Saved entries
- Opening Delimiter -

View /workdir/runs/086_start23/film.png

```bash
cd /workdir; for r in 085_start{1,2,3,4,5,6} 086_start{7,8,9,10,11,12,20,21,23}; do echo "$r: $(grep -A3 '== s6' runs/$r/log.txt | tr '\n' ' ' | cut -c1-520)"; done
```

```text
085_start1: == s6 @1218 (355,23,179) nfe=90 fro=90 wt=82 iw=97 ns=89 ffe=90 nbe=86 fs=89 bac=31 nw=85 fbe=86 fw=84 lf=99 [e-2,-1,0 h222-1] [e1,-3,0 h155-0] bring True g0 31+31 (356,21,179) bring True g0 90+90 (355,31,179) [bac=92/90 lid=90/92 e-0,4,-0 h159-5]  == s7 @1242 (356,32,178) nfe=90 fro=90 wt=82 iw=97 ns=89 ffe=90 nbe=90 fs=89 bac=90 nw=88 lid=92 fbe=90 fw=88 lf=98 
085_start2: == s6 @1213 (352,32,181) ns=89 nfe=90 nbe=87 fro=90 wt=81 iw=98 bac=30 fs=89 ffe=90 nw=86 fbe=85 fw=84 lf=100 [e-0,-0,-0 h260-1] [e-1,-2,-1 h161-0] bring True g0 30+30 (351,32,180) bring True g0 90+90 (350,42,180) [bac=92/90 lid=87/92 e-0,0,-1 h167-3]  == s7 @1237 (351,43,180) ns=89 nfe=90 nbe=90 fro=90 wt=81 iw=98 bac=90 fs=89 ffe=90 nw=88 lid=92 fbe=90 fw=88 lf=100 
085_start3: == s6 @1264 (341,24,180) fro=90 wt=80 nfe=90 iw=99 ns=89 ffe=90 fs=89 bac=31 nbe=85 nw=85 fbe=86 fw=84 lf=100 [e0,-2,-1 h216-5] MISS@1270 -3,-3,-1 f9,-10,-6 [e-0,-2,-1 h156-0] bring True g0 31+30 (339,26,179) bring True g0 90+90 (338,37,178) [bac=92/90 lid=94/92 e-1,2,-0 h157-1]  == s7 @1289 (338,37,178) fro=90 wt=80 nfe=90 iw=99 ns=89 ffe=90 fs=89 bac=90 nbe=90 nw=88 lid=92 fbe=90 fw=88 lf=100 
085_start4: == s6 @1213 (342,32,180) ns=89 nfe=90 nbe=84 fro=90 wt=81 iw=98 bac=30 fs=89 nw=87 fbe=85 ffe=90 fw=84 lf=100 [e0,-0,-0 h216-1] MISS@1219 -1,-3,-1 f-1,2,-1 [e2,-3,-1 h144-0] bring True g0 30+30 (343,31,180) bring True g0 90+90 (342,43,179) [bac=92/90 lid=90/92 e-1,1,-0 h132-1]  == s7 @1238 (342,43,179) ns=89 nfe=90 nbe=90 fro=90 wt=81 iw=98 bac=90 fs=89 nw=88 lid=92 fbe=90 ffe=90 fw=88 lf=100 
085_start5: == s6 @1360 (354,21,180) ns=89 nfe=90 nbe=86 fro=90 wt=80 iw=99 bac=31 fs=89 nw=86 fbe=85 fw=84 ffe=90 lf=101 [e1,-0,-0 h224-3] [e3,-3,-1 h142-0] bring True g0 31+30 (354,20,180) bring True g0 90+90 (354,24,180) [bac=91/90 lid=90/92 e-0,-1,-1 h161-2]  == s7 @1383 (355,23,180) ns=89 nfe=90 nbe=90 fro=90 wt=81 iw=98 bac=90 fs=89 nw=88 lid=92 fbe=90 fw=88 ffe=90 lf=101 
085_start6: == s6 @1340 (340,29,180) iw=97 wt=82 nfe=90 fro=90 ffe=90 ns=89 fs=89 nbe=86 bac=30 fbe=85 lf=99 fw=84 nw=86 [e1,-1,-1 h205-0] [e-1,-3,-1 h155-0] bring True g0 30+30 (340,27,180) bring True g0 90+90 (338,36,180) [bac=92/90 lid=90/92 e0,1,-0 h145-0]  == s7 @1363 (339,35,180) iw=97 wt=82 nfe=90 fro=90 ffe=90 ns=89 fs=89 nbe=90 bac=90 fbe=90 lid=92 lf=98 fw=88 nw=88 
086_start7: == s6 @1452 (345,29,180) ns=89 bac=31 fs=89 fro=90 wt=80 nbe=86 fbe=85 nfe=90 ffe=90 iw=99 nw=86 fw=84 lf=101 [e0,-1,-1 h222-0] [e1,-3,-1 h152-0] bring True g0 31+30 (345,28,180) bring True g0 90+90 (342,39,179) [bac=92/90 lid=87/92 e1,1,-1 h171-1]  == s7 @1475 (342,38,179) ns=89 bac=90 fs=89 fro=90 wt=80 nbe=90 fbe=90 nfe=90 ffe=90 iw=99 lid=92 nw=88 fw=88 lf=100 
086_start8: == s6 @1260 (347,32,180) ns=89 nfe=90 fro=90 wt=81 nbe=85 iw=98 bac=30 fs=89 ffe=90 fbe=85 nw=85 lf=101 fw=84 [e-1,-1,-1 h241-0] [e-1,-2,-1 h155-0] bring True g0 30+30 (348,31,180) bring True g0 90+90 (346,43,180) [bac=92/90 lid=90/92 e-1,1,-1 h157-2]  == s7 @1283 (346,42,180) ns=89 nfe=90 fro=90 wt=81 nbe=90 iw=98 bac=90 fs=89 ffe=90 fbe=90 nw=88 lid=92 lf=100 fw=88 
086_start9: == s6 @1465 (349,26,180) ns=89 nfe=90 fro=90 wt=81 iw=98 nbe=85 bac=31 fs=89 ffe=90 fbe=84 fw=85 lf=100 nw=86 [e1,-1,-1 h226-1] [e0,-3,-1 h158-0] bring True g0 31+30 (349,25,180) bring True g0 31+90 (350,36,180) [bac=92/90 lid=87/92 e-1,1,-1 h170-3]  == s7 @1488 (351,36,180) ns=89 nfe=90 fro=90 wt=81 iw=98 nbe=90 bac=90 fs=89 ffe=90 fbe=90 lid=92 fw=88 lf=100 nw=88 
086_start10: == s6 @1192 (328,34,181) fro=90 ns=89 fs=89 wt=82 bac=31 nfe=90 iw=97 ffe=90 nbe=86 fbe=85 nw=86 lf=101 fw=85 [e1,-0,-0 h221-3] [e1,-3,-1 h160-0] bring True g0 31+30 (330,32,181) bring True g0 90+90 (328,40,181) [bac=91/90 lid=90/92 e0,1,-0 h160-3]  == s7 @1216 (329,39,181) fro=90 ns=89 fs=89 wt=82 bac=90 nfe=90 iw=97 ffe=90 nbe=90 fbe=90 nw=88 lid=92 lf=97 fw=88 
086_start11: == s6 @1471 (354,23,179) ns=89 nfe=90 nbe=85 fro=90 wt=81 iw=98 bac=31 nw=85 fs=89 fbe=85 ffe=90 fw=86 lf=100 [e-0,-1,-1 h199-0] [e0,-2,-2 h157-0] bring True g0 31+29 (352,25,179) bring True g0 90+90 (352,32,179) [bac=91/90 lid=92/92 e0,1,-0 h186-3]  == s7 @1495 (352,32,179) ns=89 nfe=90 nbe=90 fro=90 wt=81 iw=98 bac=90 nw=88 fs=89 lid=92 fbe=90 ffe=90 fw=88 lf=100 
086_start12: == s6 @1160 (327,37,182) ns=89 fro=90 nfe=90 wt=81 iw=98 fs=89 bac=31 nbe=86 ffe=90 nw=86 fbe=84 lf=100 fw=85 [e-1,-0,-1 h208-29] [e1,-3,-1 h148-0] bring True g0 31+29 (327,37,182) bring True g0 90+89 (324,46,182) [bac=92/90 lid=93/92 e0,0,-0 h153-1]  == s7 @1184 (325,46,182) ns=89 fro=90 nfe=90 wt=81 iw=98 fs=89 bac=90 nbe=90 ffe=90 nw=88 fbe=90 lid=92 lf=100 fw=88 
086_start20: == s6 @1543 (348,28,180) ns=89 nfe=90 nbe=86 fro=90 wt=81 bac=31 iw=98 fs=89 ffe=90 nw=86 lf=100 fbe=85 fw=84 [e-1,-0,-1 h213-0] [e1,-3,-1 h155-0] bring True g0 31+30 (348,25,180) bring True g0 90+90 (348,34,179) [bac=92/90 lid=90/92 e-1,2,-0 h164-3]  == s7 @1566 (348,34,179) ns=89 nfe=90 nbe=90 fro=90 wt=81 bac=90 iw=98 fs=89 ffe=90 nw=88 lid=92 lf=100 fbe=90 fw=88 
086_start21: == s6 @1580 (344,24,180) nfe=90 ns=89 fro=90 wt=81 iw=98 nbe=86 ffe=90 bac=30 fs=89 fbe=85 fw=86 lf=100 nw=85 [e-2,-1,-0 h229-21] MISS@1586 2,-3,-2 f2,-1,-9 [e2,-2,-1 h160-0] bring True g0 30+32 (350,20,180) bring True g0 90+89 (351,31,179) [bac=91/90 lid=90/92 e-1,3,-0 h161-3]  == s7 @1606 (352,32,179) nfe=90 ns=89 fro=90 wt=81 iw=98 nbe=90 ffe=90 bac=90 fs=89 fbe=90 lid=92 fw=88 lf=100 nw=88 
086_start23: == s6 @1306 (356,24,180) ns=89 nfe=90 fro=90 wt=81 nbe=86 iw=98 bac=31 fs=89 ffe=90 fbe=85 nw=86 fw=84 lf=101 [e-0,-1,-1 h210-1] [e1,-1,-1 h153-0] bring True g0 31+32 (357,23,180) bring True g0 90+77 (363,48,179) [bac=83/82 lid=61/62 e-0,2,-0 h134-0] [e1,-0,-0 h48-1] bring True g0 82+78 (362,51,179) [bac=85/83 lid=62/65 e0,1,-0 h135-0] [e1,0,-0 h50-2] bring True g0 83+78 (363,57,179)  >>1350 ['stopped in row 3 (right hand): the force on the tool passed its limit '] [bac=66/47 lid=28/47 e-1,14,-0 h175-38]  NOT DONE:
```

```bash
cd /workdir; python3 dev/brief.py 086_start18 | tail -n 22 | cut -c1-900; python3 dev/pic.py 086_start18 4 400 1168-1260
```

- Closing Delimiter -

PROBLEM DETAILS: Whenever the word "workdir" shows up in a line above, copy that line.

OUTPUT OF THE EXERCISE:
View /workdir/runs/086_start23/film.png
cd /workdir; for r in 085_start{1,2,3,4,5,6} 086_start{7,8,9,10,11,12,20,21,23}; do echo "$r: $(grep -A3 '== s6' runs/$r/log.txt | tr '\n' ' ' | cut -c1-520)"; done
cd /workdir; python3 dev/brief.py 086_start18 | tail -n 22 | cut -c1-900; python3 dev/pic.py 086_start18 4 400 1168-1260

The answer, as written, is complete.